= William Alexander Fairbairn =

Scottish forester and ornithologist

William Alexander Fairbairn FRSE MBOU (died 1984) was a Scottish forester and ornithologist. He was a co-founder of the Central Forestry Examination Board.

==Life==
He was born around 1902 in Edinburgh. He was educated at George Heriot's School then attended the University of Edinburgh graduating with a BSc in 1924. He then spent a year at Trinity College, Oxford undertaking their Colonial Probationers Course. During both his school and university years he was a keen rugby player, including taking part in an international match in France in 1925. In the autumn of 1925 he was posted to Nigeria as part of the Colonial Forest Service. In the 1930s he made several trips into the Sahara for research purposes.

In the Second World War he served in the Royal West African Frontier Force (RWAFF), Nigerian Regiment, later rising to be an intelligence officer at the rank of captain.

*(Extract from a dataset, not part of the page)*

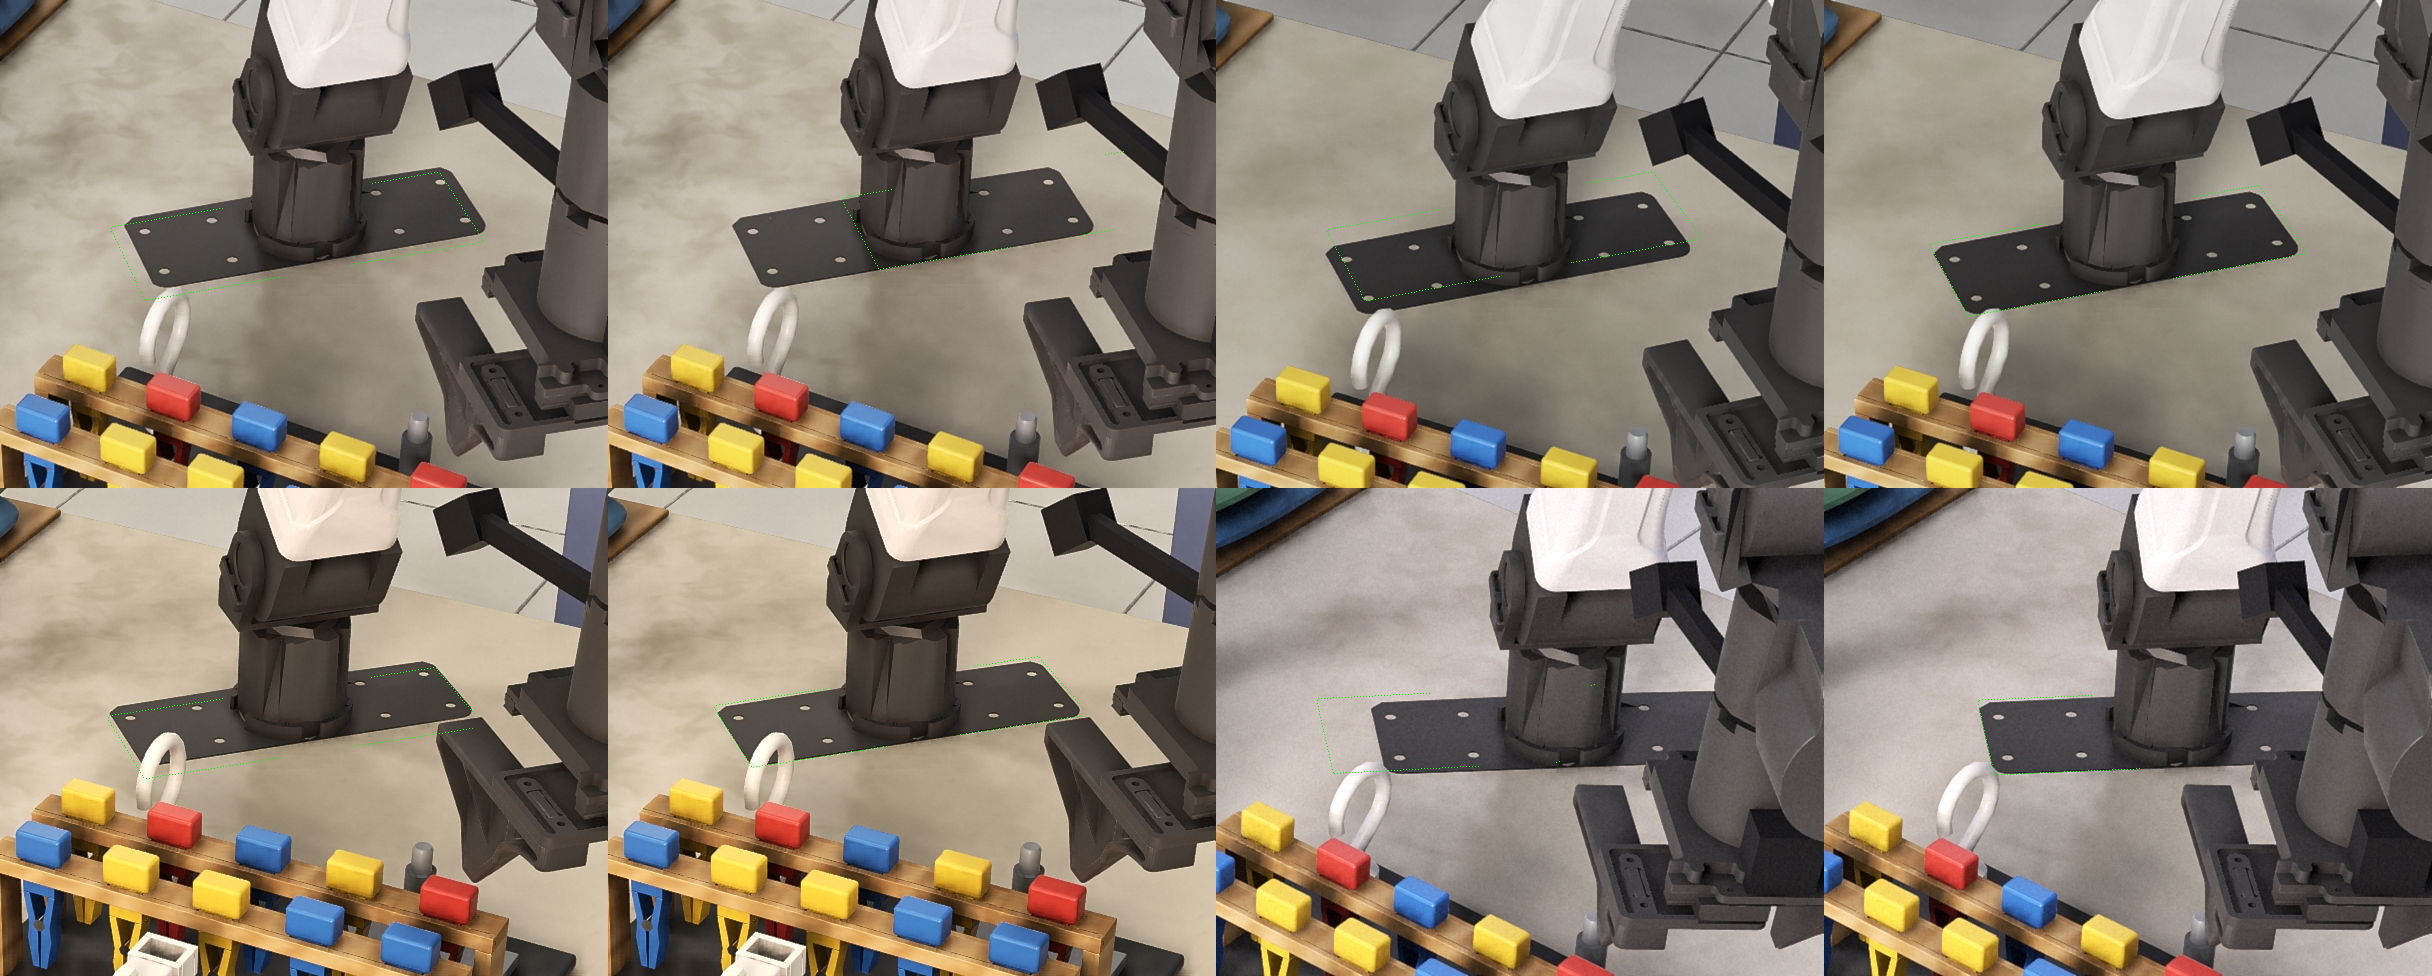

He retired from the Colonial Forest Service in 1948 and obtained a post as lecturer in forestry at the University of Edinburgh, holding this position until 1967, when he fully retired. The University of Edinburgh had awarded him an honorary doctorate (DSc) for his reports on vegetation in arid areas in 1944.

In 1955 he was elected a Fellow of the Royal Society of Edinburgh. His proposers were Mark Loudon Anderson, Robert Grant, James Ritchie and C. T. R. Wilson.

He died on 28 November 1984 aged 82.

==Family==
He married Margaret Stevenson whom he met through her brothers who were fellow students whilst he studied forestry.